Pierre-Antoine Levi (centriste), co-auteur d’une proposition de loi visant à lutter contre l’antisémitisme à l’université, adoptée à l’unanimité au Sénat l’année dernière, salue la reprise en main du dossier par le gouvernement. « L’idée de Caroline Yadan sur le lien entre antisionisme et antisémitisme est intéressante mais il faut l’encadrer pour faire en sorte qu’elle soit applicable, et que le texte n’aille pas à contrecourant que ce que l’on veut faire. La notion de délit implicite soit être suffisamment balisée pour éviter son inconstitutionnalité. La notion d’Etat aussi doit être précisée », préconise-t-il.
« Ce qui guide le gouvernement, c’est la prudence et le pragmatisme »
Sur la forme, le choix de passer par la case Sénat sur un texte aussi éruptif, n’est pas anodin. La chambre basse dispose de l’immense avantage pour l’exécutif d’avoir une majorité, de quoi alléger pour l’exécutif le sentiment de faire du surplace à un an de la présidentielle. « Ce qui guide le gouvernement, c’est la prudence et le pragmatisme. Je comprends que le Premier ministre n’ait pas voulu prendre le risque de tomber sur un sujet comme celui-là ou comme celui du 1er mai, même si ce sont des sujets importants. La droite va voir son intérêt et choisira de soutenir les textes qui leur seront bénéfiques politiquement. Une loi qui lutte contre l’antisémitisme aujourd’hui, je ne vois pas pourquoi il n’y aurait pas de consensus au Sénat », veut croire le patron des sénateurs macronistes, François Patriat qui reconnaît cependant que « le climat de la présidentielle qui pollue tout ».
« Est-ce que Les Républicains vont nécessairement venir à la rescousse de Renaissance ? On a vu cette semaine aux questions d’actualité que la campagne présidentielle a commencé », note Corinne Narassiguin.
« Le gouvernement s’appuie sur le Sénat sans jamais lui rendre hommage »

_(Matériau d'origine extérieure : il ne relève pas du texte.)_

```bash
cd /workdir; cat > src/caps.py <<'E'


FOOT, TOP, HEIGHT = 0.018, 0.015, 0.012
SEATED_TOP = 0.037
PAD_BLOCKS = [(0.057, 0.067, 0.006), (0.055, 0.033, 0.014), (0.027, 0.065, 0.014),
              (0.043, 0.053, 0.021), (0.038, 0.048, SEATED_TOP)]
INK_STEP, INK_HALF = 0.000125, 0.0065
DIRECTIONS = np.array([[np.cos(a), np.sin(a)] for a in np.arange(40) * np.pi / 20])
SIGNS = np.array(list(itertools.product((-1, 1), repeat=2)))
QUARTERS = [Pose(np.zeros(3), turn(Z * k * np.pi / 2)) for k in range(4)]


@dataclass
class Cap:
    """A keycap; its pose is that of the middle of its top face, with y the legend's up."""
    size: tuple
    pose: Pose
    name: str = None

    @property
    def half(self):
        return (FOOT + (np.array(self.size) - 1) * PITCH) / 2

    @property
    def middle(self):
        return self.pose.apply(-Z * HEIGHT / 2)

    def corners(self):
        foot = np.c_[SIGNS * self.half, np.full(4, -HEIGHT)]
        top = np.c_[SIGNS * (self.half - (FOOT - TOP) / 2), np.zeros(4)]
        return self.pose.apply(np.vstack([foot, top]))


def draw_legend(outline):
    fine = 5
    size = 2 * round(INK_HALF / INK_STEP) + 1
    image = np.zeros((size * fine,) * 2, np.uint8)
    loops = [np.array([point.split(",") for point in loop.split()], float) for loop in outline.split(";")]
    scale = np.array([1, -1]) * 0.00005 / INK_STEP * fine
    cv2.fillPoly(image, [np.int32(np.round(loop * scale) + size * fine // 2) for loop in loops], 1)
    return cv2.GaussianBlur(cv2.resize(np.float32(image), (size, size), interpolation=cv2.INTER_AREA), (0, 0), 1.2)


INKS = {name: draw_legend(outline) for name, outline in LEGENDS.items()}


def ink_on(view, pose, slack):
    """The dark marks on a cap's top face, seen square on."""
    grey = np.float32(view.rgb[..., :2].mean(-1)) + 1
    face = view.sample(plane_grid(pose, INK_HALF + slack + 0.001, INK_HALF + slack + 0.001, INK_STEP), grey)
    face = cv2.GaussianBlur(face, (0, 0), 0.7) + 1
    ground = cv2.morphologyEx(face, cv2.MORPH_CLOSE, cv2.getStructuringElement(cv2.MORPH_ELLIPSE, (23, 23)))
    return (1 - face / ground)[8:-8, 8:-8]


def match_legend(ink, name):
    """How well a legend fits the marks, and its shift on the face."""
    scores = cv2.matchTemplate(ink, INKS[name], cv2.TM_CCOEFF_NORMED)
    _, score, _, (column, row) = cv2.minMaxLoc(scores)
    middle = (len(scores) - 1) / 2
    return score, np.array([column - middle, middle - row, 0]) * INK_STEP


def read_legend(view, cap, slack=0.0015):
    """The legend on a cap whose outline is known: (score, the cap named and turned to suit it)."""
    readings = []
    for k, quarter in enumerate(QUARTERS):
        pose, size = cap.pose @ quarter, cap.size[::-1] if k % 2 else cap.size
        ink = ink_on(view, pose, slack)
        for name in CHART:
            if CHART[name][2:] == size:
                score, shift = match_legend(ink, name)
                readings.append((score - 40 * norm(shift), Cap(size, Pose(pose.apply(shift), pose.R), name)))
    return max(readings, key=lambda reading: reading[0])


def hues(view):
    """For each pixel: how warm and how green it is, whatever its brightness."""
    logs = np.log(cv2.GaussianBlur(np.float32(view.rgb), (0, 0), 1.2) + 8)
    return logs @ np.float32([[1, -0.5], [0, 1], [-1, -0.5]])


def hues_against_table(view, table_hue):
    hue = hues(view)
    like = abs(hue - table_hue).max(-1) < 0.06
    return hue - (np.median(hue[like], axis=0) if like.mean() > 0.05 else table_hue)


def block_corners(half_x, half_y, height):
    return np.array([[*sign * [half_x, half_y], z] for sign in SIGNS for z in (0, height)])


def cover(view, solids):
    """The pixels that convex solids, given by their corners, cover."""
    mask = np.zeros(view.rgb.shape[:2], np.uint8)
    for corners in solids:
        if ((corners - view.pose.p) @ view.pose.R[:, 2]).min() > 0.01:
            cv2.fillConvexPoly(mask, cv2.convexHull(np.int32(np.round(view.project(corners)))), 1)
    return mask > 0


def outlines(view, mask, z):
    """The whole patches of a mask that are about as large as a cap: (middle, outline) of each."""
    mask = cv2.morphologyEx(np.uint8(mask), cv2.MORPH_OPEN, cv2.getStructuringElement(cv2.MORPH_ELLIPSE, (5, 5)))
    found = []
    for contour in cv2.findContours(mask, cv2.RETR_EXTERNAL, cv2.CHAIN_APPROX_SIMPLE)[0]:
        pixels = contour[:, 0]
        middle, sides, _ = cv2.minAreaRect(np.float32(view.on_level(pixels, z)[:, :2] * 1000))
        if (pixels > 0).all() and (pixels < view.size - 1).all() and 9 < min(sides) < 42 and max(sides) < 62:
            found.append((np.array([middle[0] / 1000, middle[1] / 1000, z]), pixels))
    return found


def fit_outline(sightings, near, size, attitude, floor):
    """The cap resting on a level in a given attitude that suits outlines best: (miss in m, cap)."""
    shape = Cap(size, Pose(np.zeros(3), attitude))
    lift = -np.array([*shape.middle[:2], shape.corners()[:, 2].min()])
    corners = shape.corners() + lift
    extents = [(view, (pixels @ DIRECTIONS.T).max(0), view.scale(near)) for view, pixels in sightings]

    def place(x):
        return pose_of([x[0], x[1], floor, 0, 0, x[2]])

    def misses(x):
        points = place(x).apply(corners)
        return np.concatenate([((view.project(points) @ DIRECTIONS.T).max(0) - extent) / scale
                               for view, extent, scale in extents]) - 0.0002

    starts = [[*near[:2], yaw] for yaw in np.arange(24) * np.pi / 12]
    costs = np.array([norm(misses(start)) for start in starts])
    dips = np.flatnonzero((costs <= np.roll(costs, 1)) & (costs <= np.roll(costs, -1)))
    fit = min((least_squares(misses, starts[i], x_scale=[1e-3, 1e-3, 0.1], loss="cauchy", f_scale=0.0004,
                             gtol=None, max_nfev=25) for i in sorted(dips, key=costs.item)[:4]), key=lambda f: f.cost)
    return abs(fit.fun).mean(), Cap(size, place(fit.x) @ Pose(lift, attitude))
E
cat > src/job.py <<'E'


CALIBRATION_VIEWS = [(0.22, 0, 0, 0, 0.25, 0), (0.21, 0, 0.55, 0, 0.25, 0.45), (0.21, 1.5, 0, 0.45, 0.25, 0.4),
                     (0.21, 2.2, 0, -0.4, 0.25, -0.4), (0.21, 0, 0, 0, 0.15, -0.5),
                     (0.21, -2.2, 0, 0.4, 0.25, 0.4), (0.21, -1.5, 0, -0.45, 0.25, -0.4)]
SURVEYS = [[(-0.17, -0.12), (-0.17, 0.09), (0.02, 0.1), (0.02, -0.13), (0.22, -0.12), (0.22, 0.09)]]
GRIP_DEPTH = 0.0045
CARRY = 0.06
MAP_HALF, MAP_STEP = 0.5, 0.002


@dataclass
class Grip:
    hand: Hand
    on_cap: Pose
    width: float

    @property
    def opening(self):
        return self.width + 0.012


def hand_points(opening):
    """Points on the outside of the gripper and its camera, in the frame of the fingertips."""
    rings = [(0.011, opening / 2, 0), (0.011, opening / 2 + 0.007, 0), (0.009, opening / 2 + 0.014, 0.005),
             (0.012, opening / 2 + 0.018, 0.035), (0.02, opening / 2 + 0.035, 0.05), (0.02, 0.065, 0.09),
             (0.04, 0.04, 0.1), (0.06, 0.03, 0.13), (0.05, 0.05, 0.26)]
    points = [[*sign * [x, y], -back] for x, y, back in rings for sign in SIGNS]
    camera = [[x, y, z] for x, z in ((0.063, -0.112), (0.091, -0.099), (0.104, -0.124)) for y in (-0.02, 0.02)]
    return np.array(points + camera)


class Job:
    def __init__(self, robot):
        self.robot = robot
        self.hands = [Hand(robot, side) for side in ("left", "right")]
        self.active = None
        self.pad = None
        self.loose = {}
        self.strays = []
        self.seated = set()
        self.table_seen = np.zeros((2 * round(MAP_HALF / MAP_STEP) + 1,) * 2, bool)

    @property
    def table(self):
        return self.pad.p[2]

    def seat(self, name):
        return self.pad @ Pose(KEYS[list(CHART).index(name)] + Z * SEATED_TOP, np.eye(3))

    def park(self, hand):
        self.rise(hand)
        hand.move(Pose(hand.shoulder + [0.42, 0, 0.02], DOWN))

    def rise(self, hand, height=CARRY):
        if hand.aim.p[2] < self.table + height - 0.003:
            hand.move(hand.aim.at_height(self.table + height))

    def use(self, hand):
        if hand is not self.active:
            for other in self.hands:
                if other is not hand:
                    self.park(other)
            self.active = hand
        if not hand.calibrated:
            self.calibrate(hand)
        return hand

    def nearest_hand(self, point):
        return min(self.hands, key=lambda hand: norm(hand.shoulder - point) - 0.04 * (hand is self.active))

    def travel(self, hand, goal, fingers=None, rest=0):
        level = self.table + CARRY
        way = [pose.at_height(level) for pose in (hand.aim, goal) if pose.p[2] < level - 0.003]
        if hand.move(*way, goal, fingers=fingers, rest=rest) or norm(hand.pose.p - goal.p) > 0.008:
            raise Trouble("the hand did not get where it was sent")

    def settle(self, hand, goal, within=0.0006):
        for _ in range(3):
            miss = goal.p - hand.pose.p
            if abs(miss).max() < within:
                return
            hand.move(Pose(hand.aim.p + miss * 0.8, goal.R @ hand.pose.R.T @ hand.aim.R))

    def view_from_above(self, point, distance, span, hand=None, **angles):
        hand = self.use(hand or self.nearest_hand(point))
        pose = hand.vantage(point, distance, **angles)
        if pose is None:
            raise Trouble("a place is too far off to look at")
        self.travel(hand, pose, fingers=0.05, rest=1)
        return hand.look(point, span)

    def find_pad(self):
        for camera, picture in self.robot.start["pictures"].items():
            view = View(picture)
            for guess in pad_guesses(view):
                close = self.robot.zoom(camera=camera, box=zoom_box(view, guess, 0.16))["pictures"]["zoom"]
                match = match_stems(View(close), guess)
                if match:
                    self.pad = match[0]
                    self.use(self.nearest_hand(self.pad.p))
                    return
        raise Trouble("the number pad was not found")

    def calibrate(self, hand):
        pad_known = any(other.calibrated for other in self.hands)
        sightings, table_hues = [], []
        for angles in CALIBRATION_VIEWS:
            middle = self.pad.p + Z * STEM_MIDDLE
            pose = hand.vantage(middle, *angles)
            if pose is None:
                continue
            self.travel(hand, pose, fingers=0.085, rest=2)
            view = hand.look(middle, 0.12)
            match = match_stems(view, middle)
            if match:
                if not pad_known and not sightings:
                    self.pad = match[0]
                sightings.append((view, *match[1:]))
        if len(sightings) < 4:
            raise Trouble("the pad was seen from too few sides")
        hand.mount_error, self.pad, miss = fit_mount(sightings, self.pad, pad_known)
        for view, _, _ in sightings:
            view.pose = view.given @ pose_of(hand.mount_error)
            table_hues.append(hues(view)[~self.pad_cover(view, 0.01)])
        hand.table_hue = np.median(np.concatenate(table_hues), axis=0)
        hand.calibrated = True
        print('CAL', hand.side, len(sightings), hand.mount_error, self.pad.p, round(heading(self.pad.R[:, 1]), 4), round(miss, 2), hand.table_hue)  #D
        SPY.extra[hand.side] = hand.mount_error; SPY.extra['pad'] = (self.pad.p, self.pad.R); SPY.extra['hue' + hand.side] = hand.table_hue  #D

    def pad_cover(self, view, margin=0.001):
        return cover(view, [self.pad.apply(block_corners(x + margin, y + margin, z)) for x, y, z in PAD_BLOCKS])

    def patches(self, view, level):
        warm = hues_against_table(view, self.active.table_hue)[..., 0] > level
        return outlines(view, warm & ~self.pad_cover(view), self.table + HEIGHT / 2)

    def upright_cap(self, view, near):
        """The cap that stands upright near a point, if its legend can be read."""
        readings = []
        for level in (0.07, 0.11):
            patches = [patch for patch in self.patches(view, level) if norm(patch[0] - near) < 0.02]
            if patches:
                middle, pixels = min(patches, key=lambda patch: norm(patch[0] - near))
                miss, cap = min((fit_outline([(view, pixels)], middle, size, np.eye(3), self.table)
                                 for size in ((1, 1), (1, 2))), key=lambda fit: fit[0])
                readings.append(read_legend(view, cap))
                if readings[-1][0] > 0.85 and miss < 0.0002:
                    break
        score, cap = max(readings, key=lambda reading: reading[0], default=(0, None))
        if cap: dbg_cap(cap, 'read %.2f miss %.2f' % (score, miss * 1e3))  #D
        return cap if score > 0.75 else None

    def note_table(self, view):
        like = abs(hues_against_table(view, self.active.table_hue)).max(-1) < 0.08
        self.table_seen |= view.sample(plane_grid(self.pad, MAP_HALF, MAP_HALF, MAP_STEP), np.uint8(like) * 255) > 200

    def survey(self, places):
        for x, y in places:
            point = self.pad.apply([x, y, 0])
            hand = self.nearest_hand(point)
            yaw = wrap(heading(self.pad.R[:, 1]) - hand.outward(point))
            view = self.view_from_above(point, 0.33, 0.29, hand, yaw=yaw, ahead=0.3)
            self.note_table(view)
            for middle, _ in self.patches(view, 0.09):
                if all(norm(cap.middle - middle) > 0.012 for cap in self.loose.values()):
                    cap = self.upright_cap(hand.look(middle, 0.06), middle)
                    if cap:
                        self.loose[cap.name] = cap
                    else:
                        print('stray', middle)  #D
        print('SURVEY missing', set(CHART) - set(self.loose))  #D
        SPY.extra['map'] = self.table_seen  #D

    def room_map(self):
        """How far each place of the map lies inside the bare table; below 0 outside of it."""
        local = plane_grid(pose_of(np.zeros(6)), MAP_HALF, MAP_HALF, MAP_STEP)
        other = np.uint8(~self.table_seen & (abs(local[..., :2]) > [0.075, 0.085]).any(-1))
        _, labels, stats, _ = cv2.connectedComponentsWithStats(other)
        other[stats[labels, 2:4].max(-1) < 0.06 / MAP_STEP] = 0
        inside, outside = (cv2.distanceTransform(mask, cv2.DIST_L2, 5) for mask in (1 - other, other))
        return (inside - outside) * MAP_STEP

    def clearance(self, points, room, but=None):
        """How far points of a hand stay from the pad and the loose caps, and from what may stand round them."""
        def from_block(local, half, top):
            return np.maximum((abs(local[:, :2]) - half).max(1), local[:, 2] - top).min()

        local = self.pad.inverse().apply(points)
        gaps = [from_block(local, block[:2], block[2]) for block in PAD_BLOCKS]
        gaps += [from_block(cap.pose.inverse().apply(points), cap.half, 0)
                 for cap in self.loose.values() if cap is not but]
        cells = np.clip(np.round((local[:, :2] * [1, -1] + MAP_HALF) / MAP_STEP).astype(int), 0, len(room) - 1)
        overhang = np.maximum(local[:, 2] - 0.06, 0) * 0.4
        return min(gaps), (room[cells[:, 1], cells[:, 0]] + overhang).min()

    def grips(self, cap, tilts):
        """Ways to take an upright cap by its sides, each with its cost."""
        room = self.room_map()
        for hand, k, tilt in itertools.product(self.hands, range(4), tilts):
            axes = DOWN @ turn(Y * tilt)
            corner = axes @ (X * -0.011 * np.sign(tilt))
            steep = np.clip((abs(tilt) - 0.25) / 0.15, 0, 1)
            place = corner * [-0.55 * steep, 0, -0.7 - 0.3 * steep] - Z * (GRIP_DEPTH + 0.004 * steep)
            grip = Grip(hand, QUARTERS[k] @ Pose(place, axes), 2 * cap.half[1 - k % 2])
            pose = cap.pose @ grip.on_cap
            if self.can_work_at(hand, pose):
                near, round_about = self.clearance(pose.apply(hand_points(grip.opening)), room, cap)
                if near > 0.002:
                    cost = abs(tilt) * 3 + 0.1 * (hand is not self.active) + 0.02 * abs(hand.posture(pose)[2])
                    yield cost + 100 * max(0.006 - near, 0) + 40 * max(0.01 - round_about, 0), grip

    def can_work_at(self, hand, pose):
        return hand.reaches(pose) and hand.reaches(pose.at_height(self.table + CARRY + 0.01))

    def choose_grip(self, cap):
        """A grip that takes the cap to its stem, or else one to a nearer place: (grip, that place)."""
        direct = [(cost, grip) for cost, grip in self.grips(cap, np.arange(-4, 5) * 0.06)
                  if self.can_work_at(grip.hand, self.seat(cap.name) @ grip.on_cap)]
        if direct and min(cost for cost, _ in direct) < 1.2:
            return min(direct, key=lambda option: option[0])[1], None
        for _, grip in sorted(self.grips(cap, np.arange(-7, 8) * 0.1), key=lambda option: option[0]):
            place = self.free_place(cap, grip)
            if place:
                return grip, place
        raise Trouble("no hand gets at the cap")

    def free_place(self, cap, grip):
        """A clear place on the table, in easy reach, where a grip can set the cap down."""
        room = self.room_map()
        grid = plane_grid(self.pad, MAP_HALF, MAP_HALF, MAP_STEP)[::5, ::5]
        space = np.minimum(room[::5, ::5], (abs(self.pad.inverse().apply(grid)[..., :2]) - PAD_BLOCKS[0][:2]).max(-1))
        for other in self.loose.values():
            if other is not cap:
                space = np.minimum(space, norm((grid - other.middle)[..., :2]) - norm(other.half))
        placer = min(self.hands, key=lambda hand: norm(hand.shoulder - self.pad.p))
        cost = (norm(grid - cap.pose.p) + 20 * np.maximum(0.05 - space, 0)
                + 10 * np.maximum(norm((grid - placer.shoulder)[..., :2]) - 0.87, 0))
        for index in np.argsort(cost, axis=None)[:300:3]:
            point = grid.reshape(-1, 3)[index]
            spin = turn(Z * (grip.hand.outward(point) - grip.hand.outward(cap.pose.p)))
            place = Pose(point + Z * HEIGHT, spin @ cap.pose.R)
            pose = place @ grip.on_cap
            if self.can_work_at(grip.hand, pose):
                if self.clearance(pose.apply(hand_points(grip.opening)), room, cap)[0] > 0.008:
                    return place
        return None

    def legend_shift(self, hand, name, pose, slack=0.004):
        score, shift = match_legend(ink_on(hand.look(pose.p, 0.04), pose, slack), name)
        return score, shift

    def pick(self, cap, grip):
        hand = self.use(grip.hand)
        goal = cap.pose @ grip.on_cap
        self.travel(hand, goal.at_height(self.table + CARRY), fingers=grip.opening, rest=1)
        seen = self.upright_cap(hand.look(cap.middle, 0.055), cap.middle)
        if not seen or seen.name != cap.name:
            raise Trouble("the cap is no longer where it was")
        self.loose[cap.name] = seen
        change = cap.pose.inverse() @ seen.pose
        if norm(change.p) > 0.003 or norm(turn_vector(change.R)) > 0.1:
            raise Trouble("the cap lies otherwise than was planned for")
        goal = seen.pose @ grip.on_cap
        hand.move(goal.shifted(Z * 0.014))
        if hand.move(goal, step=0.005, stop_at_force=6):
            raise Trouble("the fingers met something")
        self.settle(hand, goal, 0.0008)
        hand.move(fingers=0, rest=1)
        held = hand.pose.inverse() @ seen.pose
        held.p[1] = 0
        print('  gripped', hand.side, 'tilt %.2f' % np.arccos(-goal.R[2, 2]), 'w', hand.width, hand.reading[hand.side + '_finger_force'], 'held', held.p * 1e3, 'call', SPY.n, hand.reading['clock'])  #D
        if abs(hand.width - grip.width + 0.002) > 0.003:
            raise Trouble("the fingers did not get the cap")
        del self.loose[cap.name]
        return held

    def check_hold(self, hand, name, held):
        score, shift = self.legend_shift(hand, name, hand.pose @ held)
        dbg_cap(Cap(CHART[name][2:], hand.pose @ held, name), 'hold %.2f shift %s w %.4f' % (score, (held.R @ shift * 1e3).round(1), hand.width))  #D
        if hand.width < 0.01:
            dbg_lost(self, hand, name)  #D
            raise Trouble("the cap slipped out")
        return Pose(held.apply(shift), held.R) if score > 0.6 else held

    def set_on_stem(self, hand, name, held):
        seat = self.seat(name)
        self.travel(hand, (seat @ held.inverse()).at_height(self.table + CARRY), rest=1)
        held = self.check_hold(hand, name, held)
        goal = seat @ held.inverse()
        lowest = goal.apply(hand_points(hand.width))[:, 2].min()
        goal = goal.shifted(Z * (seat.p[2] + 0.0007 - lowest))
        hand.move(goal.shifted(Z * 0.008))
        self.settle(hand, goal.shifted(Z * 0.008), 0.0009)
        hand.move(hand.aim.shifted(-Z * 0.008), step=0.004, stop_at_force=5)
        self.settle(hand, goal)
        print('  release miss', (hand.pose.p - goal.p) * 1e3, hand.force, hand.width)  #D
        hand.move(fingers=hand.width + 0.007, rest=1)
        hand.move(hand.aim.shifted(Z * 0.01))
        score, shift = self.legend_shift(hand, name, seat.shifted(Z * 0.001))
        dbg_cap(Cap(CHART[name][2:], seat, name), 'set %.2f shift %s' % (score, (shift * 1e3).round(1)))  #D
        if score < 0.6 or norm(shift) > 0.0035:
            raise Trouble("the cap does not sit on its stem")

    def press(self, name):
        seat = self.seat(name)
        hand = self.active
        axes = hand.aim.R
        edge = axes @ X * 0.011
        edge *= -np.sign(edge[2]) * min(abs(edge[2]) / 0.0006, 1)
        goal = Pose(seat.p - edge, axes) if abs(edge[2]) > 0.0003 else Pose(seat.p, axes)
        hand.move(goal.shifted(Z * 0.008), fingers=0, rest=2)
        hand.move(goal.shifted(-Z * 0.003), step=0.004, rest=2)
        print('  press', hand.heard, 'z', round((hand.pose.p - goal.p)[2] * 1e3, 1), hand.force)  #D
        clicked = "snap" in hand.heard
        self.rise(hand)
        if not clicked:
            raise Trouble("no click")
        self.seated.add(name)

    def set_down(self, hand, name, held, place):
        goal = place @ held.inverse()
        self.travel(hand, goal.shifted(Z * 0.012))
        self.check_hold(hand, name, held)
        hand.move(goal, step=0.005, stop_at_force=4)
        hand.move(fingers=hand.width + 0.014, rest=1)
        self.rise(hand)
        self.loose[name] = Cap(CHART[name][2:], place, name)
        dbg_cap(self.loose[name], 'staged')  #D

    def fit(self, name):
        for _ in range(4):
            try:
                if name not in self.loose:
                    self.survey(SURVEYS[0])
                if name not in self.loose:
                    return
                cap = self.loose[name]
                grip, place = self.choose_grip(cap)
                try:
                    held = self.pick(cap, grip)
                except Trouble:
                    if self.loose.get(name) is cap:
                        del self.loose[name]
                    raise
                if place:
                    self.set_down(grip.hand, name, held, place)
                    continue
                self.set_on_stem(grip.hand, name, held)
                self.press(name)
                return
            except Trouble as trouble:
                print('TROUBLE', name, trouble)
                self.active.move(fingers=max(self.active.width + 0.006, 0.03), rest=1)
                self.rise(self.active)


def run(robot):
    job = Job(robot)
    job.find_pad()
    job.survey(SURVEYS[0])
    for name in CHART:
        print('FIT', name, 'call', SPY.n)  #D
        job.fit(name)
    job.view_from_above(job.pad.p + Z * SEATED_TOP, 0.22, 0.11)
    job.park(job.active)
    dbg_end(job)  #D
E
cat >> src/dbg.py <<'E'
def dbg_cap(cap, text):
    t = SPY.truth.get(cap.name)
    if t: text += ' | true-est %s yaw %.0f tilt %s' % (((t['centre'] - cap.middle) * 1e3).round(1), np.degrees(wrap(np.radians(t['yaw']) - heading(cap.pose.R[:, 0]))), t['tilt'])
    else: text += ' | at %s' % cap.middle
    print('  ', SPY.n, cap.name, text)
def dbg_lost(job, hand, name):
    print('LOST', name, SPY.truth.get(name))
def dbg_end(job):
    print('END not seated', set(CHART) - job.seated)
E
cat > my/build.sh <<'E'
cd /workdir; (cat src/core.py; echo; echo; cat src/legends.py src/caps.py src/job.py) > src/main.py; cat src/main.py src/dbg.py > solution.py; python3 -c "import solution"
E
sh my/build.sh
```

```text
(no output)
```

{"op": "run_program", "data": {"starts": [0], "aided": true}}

En effet, mercredi, une vive passe d’armes a opposé Mathieu Darnaud, le président du groupe LR et Sébastien Lecornu, le premier reprochant au deuxième « l’atonie et attentisme » du gouvernement. Il y a 15 jours, le Sénat n’avait pas non plus hésité à corriger la copie d’une proposition de loi Renaissance soutenue par le gouvernement visant à interdire les réseaux sociaux aux moins de 15 ans, contrariant ainsi l’agenda du président de la République.
« Si le gouvernement veut inscrire un texte sur l’antisémitisme à l’ordre du jour du Sénat, il en a le pouvoir constitutionnel », commente tout d’abord sobrement le sénateur LR, Max Brisson, l’un des porte-parole du groupe, avant de lancer ses flèches. « Le gouvernement s’appuie sur le Sénat sans jamais lui rendre hommage. Ce travail sur la loi Yadan aurait pu commencer à l’Assemblée nationale si le PS n’était pas passé sous les fourches caudines de La France Insoumise. Le gouvernement et le Premier ministre méprisent le Sénat et plient le genou devant les socialistes sur le sujet de la loi Yadan comme sur beaucoup d’autres. On peut avoir ce débat au Sénat, mais si au bout du bout c’est pour plier devant les députés, ça prouvera une fois de plus l’inutilité de ce gouvernement ».